If integers $s$, $x$, $y$, $z$ are such that $s=5xy+5yz+5xz=2x^2+2y^2+2z^2$, then $10s$ is a perfect square

Question

I'm having a problem with a question:

Consider integer $s$ and integers $x,y,z$ such that $$s = 5xy+5yz+5xz \quad\text{and}\quad s= 2x^{2} + 2y^{2} + 2z^{2}$$ Prove that $10s$ is a perfect square.

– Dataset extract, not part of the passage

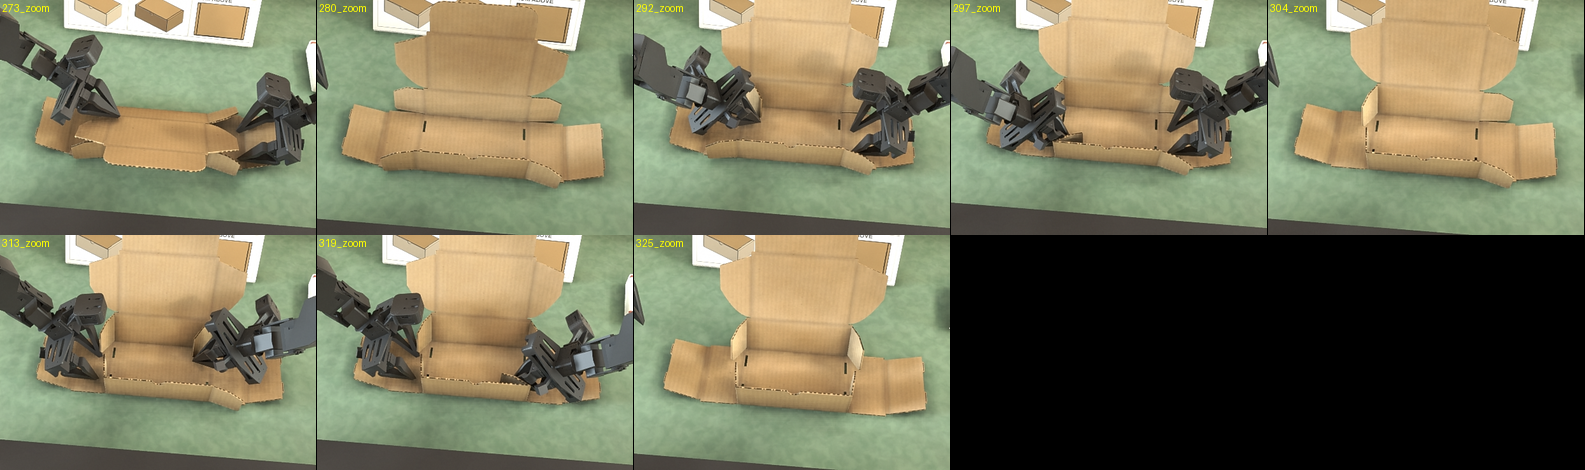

I'm pretty sure it has something in common with $$(x+y+z)^{2} = x^{2} + y^{2} + z^{2} + 2(xy+yz+xz)$$ e.g. if I somehow (prob. by writing $10s$ as $4s + 6s$ etc.) show $10s$ equals $4, 9$ or $16$ times $(x+y+z)^{2}$, then I'm done, yet I have no clue how to show this.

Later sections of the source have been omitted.